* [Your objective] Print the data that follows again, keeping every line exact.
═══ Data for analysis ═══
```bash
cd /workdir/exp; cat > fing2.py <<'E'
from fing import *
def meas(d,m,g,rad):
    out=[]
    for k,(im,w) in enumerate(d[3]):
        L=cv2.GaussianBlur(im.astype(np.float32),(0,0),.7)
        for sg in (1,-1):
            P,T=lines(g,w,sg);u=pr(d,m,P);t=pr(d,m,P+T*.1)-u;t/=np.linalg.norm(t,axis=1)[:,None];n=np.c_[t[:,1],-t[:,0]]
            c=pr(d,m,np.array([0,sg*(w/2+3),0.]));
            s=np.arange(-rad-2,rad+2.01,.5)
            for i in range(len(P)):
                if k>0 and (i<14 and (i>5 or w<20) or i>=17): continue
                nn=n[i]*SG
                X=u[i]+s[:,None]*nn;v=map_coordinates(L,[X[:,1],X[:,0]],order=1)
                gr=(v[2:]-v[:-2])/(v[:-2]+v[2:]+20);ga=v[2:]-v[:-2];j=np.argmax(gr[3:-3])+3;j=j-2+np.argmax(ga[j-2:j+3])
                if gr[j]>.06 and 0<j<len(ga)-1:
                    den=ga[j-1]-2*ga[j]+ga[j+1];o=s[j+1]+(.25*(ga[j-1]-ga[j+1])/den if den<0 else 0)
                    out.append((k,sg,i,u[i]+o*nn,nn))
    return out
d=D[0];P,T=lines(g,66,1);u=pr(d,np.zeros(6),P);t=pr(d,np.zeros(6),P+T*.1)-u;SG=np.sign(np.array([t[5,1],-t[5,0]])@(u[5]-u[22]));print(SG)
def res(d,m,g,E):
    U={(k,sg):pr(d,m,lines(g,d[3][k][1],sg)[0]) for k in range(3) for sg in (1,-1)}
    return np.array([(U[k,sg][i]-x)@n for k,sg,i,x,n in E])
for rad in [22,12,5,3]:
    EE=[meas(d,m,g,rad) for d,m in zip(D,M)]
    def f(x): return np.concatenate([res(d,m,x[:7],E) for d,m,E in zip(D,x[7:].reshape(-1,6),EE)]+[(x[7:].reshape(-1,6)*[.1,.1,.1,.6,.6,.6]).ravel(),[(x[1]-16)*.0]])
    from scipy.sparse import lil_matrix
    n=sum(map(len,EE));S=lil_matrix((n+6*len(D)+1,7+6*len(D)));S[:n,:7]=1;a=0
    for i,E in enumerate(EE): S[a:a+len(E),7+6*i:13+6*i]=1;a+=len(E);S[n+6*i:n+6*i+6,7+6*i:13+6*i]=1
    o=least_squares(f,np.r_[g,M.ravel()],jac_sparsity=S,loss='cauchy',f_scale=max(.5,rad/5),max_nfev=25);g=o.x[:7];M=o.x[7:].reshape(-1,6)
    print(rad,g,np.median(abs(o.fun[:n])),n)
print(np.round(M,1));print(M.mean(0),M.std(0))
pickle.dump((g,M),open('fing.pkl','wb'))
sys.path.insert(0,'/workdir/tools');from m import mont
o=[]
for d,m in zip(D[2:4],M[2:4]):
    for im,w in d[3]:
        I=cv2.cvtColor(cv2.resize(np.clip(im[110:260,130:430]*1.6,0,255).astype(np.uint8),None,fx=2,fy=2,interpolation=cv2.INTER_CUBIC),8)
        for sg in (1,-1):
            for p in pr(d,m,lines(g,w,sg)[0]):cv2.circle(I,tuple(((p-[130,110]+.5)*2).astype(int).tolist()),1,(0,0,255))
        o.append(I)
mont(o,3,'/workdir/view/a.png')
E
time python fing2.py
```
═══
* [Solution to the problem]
```bash
cd /workdir/exp; cat > fing2.py <<'E'
from fing import *
def meas(d,m,g,rad):
    out=[]
    for k,(im,w) in enumerate(d[3]):
        L=cv2.GaussianBlur(im.astype(np.float32),(0,0),.7)
        for sg in (1,-1):
            P,T=lines(g,w,sg);u=pr(d,m,P);t=pr(d,m,P+T*.1)-u;t/=np.linalg.norm(t,axis=1)[:,None];n=np.c_[t[:,1],-t[:,0]]
            c=pr(d,m,np.array([0,sg*(w/2+3),0.]));
            s=np.arange(-rad-2,rad+2.01,.5)
            for i in range(len(P)):
                if k>0 and (i<14 and (i>5 or w<20) or i>=17): continue
                nn=n[i]*SG
                X=u[i]+s[:,None]*nn;v=map_coordinates(L,[X[:,1],X[:,0]],order=1)
                gr=(v[2:]-v[:-2])/(v[:-2]+v[2:]+20);ga=v[2:]-v[:-2];j=np.argmax(gr[3:-3])+3;j=j-2+np.argmax(ga[j-2:j+3])
                if gr[j]>.06 and 0<j<len(ga)-1:
                    den=ga[j-1]-2*ga[j]+ga[j+1];o=s[j+1]+(.25*(ga[j-1]-ga[j+1])/den if den<0 else 0)
                    out.append((k,sg,i,u[i]+o*nn,nn))
    return out
d=D[0];P,T=lines(g,66,1);u=pr(d,np.zeros(6),P);t=pr(d,np.zeros(6),P+T*.1)-u;SG=np.sign(np.array([t[5,1],-t[5,0]])@(u[5]-u[22]));print(SG)
def res(d,m,g,E):
    U={(k,sg):pr(d,m,lines(g,d[3][k][1],sg)[0]) for k in range(3) for sg in (1,-1)}
    return np.array([(U[k,sg][i]-x)@n for k,sg,i,x,n in E])
for rad in [22,12,5,3]:
    EE=[meas(d,m,g,rad) for d,m in zip(D,M)]
    def f(x): return np.concatenate([res(d,m,x[:7],E) for d,m,E in zip(D,x[7:].reshape(-1,6),EE)]+[(x[7:].reshape(-1,6)*[.1,.1,.1,.6,.6,.6]).ravel(),[(x[1]-16)*.0]])
    from scipy.sparse import lil_matrix
    n=sum(map(len,EE));S=lil_matrix((n+6*len(D)+1,7+6*len(D)));S[:n,:7]=1;a=0
    for i,E in enumerate(EE): S[a:a+len(E),7+6*i:13+6*i]=1;a+=len(E);S[n+6*i:n+6*i+6,7+6*i:13+6*i]=1
    o=least_squares(f,np.r_[g,M.ravel()],jac_sparsity=S,loss='cauchy',f_scale=max(.5,rad/5),max_nfev=25);g=o.x[:7];M=o.x[7:].reshape(-1,6)
    print(rad,g,np.median(abs(o.fun[:n])),n)
print(np.round(M,1));print(M.mean(0),M.std(0))
pickle.dump((g,M),open('fing.pkl','wb'))
sys.path.insert(0,'/workdir/tools');from m import mont
o=[]
for d,m in zip(D[2:4],M[2:4]):
    for im,w in d[3]:
        I=cv2.cvtColor(cv2.resize(np.clip(im[110:260,130:430]*1.6,0,255).astype(np.uint8),None,fx=2,fy=2,interpolation=cv2.INTER_CUBIC),8)
        for sg in (1,-1):
            for p in pr(d,m,lines(g,w,sg)[0]):cv2.circle(I,tuple(((p-[130,110]+.5)*2).astype(int).tolist()),1,(0,0,255))
        o.append(I)
mont(o,3,'/workdir/view/a.png')
E
time python fing2.py
```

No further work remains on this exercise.